The results of this study showed that myocardium histological examination exhibited a significant tissue injury with cytoplasmatic vacuolization, picnotic nucleus, apoptotic and necrotic areas. These results supported the findings of previous studies by Carvalho KA et al. showed that DOX treatment increased myocardial cytoplasmatic vacuoles in rat heart [26].
Stem cell transplantation may be considered as an option to prevent or repair cardiac injuries due to promising data from experimental studies involving several heart failure models [27]. Various undifferentiated stem cell sources have been proposed for regenerative medicine, each having their advantages and disadvantages. Autologous SM is acceptable candidates due to their easy isolation, great proliferative potential, and absence of tumorigenicity [28].
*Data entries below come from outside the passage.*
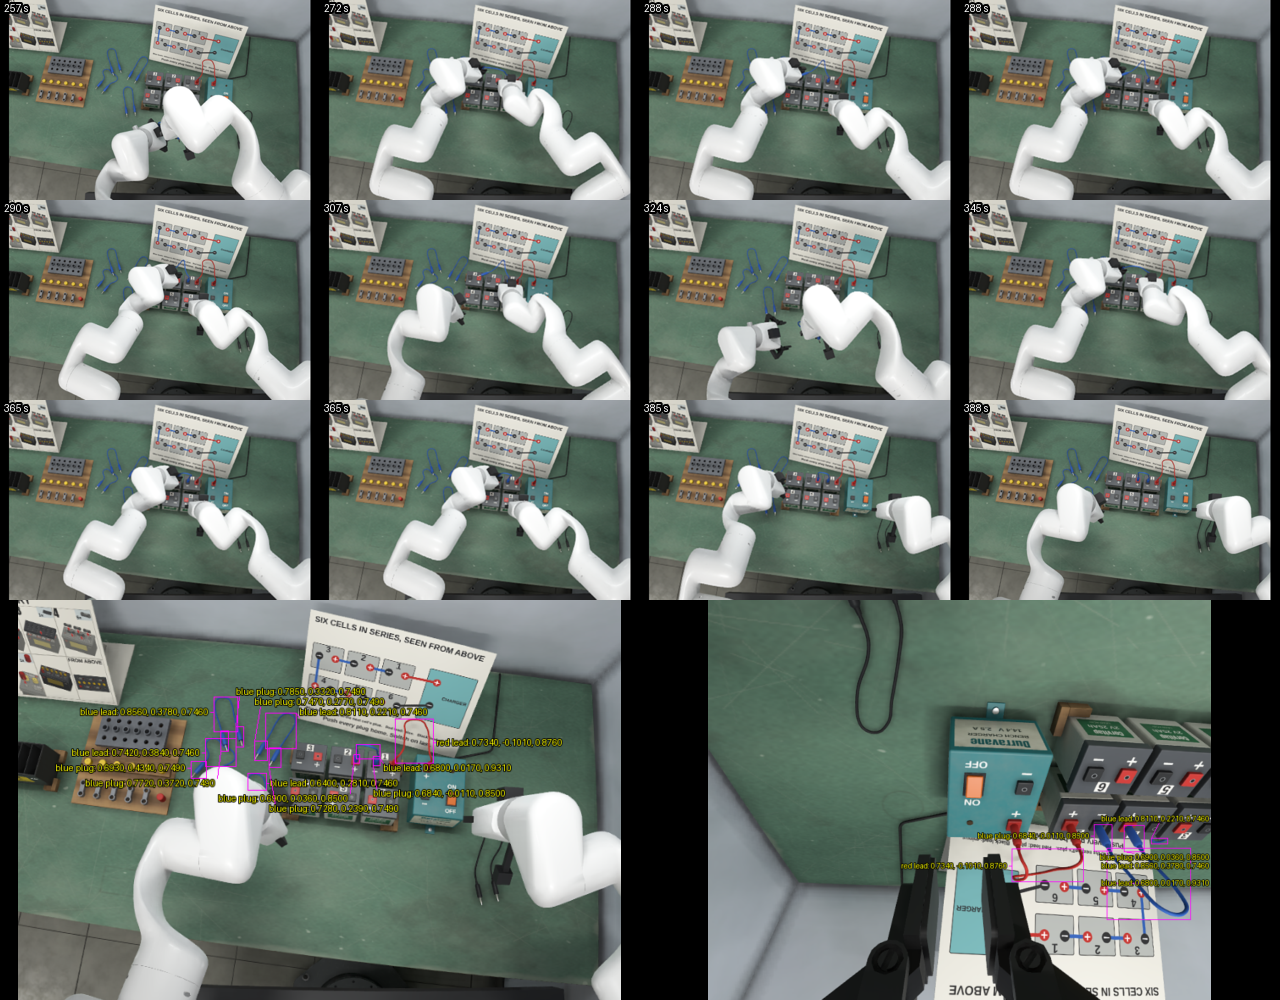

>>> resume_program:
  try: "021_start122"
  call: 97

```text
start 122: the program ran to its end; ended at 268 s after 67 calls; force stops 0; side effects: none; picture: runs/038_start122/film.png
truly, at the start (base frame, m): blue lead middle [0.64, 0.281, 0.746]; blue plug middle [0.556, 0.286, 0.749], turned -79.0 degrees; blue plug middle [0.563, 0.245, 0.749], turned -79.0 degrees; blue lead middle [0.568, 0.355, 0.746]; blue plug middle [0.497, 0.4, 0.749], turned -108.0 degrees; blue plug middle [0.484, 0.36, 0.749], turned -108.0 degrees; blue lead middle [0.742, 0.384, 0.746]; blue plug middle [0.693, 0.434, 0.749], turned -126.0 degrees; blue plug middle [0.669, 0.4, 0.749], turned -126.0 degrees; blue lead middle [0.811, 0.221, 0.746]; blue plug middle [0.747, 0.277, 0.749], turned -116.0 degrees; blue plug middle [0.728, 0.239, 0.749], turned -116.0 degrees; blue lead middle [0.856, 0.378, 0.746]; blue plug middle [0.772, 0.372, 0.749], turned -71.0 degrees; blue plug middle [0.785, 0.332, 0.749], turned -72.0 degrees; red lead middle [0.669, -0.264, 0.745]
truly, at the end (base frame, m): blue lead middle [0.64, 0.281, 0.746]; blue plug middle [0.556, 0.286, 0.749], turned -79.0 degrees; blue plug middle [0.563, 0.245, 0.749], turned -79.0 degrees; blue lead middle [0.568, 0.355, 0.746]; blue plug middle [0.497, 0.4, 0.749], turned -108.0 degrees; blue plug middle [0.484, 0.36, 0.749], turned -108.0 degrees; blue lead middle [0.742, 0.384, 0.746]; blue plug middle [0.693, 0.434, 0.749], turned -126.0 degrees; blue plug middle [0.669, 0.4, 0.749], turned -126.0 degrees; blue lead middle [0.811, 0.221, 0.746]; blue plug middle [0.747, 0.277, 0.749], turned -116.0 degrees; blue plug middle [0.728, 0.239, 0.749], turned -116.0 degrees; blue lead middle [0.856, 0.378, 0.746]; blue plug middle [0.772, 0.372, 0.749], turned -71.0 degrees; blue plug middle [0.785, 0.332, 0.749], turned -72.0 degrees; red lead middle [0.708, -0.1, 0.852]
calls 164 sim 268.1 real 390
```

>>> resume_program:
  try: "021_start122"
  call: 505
Animal studies have demonstrated that the transplantation of autologous SM ameliorated the mechsanical function and electrical activity of the animal heart after experimentally induced myocardium infarction [29,30]. In many instances, however, transplanting SM to injured heart area is not enough for repair the cardiac lesion, since angiogenesis also plays an important role in myocardial regeneration [31]. Furthermore, other main disadvantage of SM application is an increased risk of arrhythmias [32].
MSCs are advantageous because they can be isolated from a variety of different tissues, including bone marrow, adipose tissue, and cord blood and can differentiate in different cells lineages, including cardiomyocytes, skeletal myoblasts, chondrocytes, and adipose tissue [33].
However, MSCs cocultured with neonatal cardiomyocytes displayed limited cardiomyogenic plasticity and no significant cardiomyocyte differentiation after transplantation, in a mouse model of myocardial infarction [19]. Thus, MSCs potential clinical benefits for myocardial repair shows to be quite limited when used as unique cell source for cell-based therapy. One of the most interesting MSCs therapy aspects concerns about their angiogenic potential. MSCs transplantation can also contribute to therapeutic revascularization, increasing the blood supply [34]. Although MSCs support this therapeutic process, the relevance of their differentiation into endothelial lineages is still questioned [35].
In this way, the coculture of SM and MSCs seems to be a feasible alternative to restores cardiac function through the replacement of damaged cells by healthy ones and the increase of myocardial revascularization and blood supply [20]. In addition, other advantage of the coculture model is diminish the operational costs of the cultures and expansion [36].
In conclusion, the efficacy and safety of the transplantation of coculture into a rat model doxorubicin-induced cardiotoxicity was demonstrated. The beneficial effects of coculture may be mediated at least in part by their differentiation into muscle and vascular cells, attributed to the abundance of various growth factors such as antiapoptotic and vascular. However, new researches and further investigations are also require to promote a better understanding about cells coculture treatment protocols and regenerative medicine.
We thank The Pelé Pequeno Principe Institute for flow cytometric analysis.